食品一日30品目の根拠は?

「健康のために一日30品目の食品を」という言葉を聞いたことがある人は多いと思います。

色々なものをバランスよく食べるのが健康に良さそうであることは簡単に想像できますが、なぜそれが「30品目の食品」という指定になっているのでしょうか?

今回は食品の品目数と栄養のバランス、そして「30品目」の具体的な根拠についてまとめてみましょう。

食品の品目数とバランスの関係

そもそも「一日30品目」という表現は、1980年代に厚生省(今の厚生労働省)が発表した食生活に関する指針が元になっています。

そしてこの指針には「塩分の摂りすぎに注意」とか「脂肪の取りすぎに注意」という注意書きを含んでいるものの、どんな食品を30品目摂ればいいかということについては触れていません。

それでも食生活の中で食べる食品の種類を増やすということは、栄養バランスを整える上で一定の意味があったと考えられます。

その理由はこうです。

仮に人間に必要な栄養素を大ざっぱに6種類に分けたとしましょう。
この6種類というのは例えば以下のような感じです。

1.タンパク質を多く含む食品
2.糖質を多く含む食品
3.脂質を多く含む食品
3.ビタミンを多く含む食品
5.ミネラルを多く含む食品
6.食物繊維を多く含む食品

これを次の様にダーツの的に配置して、壁にかけます。

ダーツの的と栄養

ダーツの的ですから、当然壁にかかっていればダーツの矢を投げたくなるものが人情というもの(?)でしょう。

さて、壁の的に向かって矢を投げる時に、
投げる矢の本数=食べる食品の品目数
だと考えて下さい。

一種類の食品しか食べないということは、投げる本数が1本ということですから、栄養的にはものすごく偏った状態になる可能性が高いです。

ダーツの的と栄養

しかし、本数が増えれば増えるほど、確率的には矢がバラケていき、「特定の栄養だけ摂れない」という確率はどんどん下がっていくことになるでしょう。

ダーツの的と栄養

つまり摂取する食品の品目数を増やすということで、確率論的に栄養のバランスが整いやすくなるということを示しているのです。

30品目の根拠について

しかし「30」という数字については、きちんとした根拠は存在しないようです。

そもそもどんなに食品の品目数だけを増やしたみたところで、ダーツの的の下の方ばかりとか、上のほうばかりに矢を命中させていてはあまり意味がありません。

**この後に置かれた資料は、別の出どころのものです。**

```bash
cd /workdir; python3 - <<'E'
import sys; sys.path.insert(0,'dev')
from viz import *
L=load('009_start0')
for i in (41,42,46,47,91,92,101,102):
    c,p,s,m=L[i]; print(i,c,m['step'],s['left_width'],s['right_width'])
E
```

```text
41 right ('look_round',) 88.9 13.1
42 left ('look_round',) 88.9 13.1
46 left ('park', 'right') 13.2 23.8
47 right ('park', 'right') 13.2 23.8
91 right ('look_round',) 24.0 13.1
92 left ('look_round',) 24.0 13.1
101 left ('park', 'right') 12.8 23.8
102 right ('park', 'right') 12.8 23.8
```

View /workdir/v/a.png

健康と栄養に関して人々の関心が薄かった頃ならともかく、今はほとんどの食品に栄養成分表示がされている時代です。

だから栄養に関心を持って食べるものを選びさえすれば、自分の投げる矢(食べる食品)が的のどの位置に命中するかについては、大体の判断がつくと思います。

理想の食事を考える上では、栄養の知識を身に付けることで、ダーツの矢をバランスよくターゲットに命中させるのが効率の良い栄養摂取と言えるのではないでしょうか。

ちなみに2000年に改訂された「食生活指針」からは、30品目という記述が削除されているようです。